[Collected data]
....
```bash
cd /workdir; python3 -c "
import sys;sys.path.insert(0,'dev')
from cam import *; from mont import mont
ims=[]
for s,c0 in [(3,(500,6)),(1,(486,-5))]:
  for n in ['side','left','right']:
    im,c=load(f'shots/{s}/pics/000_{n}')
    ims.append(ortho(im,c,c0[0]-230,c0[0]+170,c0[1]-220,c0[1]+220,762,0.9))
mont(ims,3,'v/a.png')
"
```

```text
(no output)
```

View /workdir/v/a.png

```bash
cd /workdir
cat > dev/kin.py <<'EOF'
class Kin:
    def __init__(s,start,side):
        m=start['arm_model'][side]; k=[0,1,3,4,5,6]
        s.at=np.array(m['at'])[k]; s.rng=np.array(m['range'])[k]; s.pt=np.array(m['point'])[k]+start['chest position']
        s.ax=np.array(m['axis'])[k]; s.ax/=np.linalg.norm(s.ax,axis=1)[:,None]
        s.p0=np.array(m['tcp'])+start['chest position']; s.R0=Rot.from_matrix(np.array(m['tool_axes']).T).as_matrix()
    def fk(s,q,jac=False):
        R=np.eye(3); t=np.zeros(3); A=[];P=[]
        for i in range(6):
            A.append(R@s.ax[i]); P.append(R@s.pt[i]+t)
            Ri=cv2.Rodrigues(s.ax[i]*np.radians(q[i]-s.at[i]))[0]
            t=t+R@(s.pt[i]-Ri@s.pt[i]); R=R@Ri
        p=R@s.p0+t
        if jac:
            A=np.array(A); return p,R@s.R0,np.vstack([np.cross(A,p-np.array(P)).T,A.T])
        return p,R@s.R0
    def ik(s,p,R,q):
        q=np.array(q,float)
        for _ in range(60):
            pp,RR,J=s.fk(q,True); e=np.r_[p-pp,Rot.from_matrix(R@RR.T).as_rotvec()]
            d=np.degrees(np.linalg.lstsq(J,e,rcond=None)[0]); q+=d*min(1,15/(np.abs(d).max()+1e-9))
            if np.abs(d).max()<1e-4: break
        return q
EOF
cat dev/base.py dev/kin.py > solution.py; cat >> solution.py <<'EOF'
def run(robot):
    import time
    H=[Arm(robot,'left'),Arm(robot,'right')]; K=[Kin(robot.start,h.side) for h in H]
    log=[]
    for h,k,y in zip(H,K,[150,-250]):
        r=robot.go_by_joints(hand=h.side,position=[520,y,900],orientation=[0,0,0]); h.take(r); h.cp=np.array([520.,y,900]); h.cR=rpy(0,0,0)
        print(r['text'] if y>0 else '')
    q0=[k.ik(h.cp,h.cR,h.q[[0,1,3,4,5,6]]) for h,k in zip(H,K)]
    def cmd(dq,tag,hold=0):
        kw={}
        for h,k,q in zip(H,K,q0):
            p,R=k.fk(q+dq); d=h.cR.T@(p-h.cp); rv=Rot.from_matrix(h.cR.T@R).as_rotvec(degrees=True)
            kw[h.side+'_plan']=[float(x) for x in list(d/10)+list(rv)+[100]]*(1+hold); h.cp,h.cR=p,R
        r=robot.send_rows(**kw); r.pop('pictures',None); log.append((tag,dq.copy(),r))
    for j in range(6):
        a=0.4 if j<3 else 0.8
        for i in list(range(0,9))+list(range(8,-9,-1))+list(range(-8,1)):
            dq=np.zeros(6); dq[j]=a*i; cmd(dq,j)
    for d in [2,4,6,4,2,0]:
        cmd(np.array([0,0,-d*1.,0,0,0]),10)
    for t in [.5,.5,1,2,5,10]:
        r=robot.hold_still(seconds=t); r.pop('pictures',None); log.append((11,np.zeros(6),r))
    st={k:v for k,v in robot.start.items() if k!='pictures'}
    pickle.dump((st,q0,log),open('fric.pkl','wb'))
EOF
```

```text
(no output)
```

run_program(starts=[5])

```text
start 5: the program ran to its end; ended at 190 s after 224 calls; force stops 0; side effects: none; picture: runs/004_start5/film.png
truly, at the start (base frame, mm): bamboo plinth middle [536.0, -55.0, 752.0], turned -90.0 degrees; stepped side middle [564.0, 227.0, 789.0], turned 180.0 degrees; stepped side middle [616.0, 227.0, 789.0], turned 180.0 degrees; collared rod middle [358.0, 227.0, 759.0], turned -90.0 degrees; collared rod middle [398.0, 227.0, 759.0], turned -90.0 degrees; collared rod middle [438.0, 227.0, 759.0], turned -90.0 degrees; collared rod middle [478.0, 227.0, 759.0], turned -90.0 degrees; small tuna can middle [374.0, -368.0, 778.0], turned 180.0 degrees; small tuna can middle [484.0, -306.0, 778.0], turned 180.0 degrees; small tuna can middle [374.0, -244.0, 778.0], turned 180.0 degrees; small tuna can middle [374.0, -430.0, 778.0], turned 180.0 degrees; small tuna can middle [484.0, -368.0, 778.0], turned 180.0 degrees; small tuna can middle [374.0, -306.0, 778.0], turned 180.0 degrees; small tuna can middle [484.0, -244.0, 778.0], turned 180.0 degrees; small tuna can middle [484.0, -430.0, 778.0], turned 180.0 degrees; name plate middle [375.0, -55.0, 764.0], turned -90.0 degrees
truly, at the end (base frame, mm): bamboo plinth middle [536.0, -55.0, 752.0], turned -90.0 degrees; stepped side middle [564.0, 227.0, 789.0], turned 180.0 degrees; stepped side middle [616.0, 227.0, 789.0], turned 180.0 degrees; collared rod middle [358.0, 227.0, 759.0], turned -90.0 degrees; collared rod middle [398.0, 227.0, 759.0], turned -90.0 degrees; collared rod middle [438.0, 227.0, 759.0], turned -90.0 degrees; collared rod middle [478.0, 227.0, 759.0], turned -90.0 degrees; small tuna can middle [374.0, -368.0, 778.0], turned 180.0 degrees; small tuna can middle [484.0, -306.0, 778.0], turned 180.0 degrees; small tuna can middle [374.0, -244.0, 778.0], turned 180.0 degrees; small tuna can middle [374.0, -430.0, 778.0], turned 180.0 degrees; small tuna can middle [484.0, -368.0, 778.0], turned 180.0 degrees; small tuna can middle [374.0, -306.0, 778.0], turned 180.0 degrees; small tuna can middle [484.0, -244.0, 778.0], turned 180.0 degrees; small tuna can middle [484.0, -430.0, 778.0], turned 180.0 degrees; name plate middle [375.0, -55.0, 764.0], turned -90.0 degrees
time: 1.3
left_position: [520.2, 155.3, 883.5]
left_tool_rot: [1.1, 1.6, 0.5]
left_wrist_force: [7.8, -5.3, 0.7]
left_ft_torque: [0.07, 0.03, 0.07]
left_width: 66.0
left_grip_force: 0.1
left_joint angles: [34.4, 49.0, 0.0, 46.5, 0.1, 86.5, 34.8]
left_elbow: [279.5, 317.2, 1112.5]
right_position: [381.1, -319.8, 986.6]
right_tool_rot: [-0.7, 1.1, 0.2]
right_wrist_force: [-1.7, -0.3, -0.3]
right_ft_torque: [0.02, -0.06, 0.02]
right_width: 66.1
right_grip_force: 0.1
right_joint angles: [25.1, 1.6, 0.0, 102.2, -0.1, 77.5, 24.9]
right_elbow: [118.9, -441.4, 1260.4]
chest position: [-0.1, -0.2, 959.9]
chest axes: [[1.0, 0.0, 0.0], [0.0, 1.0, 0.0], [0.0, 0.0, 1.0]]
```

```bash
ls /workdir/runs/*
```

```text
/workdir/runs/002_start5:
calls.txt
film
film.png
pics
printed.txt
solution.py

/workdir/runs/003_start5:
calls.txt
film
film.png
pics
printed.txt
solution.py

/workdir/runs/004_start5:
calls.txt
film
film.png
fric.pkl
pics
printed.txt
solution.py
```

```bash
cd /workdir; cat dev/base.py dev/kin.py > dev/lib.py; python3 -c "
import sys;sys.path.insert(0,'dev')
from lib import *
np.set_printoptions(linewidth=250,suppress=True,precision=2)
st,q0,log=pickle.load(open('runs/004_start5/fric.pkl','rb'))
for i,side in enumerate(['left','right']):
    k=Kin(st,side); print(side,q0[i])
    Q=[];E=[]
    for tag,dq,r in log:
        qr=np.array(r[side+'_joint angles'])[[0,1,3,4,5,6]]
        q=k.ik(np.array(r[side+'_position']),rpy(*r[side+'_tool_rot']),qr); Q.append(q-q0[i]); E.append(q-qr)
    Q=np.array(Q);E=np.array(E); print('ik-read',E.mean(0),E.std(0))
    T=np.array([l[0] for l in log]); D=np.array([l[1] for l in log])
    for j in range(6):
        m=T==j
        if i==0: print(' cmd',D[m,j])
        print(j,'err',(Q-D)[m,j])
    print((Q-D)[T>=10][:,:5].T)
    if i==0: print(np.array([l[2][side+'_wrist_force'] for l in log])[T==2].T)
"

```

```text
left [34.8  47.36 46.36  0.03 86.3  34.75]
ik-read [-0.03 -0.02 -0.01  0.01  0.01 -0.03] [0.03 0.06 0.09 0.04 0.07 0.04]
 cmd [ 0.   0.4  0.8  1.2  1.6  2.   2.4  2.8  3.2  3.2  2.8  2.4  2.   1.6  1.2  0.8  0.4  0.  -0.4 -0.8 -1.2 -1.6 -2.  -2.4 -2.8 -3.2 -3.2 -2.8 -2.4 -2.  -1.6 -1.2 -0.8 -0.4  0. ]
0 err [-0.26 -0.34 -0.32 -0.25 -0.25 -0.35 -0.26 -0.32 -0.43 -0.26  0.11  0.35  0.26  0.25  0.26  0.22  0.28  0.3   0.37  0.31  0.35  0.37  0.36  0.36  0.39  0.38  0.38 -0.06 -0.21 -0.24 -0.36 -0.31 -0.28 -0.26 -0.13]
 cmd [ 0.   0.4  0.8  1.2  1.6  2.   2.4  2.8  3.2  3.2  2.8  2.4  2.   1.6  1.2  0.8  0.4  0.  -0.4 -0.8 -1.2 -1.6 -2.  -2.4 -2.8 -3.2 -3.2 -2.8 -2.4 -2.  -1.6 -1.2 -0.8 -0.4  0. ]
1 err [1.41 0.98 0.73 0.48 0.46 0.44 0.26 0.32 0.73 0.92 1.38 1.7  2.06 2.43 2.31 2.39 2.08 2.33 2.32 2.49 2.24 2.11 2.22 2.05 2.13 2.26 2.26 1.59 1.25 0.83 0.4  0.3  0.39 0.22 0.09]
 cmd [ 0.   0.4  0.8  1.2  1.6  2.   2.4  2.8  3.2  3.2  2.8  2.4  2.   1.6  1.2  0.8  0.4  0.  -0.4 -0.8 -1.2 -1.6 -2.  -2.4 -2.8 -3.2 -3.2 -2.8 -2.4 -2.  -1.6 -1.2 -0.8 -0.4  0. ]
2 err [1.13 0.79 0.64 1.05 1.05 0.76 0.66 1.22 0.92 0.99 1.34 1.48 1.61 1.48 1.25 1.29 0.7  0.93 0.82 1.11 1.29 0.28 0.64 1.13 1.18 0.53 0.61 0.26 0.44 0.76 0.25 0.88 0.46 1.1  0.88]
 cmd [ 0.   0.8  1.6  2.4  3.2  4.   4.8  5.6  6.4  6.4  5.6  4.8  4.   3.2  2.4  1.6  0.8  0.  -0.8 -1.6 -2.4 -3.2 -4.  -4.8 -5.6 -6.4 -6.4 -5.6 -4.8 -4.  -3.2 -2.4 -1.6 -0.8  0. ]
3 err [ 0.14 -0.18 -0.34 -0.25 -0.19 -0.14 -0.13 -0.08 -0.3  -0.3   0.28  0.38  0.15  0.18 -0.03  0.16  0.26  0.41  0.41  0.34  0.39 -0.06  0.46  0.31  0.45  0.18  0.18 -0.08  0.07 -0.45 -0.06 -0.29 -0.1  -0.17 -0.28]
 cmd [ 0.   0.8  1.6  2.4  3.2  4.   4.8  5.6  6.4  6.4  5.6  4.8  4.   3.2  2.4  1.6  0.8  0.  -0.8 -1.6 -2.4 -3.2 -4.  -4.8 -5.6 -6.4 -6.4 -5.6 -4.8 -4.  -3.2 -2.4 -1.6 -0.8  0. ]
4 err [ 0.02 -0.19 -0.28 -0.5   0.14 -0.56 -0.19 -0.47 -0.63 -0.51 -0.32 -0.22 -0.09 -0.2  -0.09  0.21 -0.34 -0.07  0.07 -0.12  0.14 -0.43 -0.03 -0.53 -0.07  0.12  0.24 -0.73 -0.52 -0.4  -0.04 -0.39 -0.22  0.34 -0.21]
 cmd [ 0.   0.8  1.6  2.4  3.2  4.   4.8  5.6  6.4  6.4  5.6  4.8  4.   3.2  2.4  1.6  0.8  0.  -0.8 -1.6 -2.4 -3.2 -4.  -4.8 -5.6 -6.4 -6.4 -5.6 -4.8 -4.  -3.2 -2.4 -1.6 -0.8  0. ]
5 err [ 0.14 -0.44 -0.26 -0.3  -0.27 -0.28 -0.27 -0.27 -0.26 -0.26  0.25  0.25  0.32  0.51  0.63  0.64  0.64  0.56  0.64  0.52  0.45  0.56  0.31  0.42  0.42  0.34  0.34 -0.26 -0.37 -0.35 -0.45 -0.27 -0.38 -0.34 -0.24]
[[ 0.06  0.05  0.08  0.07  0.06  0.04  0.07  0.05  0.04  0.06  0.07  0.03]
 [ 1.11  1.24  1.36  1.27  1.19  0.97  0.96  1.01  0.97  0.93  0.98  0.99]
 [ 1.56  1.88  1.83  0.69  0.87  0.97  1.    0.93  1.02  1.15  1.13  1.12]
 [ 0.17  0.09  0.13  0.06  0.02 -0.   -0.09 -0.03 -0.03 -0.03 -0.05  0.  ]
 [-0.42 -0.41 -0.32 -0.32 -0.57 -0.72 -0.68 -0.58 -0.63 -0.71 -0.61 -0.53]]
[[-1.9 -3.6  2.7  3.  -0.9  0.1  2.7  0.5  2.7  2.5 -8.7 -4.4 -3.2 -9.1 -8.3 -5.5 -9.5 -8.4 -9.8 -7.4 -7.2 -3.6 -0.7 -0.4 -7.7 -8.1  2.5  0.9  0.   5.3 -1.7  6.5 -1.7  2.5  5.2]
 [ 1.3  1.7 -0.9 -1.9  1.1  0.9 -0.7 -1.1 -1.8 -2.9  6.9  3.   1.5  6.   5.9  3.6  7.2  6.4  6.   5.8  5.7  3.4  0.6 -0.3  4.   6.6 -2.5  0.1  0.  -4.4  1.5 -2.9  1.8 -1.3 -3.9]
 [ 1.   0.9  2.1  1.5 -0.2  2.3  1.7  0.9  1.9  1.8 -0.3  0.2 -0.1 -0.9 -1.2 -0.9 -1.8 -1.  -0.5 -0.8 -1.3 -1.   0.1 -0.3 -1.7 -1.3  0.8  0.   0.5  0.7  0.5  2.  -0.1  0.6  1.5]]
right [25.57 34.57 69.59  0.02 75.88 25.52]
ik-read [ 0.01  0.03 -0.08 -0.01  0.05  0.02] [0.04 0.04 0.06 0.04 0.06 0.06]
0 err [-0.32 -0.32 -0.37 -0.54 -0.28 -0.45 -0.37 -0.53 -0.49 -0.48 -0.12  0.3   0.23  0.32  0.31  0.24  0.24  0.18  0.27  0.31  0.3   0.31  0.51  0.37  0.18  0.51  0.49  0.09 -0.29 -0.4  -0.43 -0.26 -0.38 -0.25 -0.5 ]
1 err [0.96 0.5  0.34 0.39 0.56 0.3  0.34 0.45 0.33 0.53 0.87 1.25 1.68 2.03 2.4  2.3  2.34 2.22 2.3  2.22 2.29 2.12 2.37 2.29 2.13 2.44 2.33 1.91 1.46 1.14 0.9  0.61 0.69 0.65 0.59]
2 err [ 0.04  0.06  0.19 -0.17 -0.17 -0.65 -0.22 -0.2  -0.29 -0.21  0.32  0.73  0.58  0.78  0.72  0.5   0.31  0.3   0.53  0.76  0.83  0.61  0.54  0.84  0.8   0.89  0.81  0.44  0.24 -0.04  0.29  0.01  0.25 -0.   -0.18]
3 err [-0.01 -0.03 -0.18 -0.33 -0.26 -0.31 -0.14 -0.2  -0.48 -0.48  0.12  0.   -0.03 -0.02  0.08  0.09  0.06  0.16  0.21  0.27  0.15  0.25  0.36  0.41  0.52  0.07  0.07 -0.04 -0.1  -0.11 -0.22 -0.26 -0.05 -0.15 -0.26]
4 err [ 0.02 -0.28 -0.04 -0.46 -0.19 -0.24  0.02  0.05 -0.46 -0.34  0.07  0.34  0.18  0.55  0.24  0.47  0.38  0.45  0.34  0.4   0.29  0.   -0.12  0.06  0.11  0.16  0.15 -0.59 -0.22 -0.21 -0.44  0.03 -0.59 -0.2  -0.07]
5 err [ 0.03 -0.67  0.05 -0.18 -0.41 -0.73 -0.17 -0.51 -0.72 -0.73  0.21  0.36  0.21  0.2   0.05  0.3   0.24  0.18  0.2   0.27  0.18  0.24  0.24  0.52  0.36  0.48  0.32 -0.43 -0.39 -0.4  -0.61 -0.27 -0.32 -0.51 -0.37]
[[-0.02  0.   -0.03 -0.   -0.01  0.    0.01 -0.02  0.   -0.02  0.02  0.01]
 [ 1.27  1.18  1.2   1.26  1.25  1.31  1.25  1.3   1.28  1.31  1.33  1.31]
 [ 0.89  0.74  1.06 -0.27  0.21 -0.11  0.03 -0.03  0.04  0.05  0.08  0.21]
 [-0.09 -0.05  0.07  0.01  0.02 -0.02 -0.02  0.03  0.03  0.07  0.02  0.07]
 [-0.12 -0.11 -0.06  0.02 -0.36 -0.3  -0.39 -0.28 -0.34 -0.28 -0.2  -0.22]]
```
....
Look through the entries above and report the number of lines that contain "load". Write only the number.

2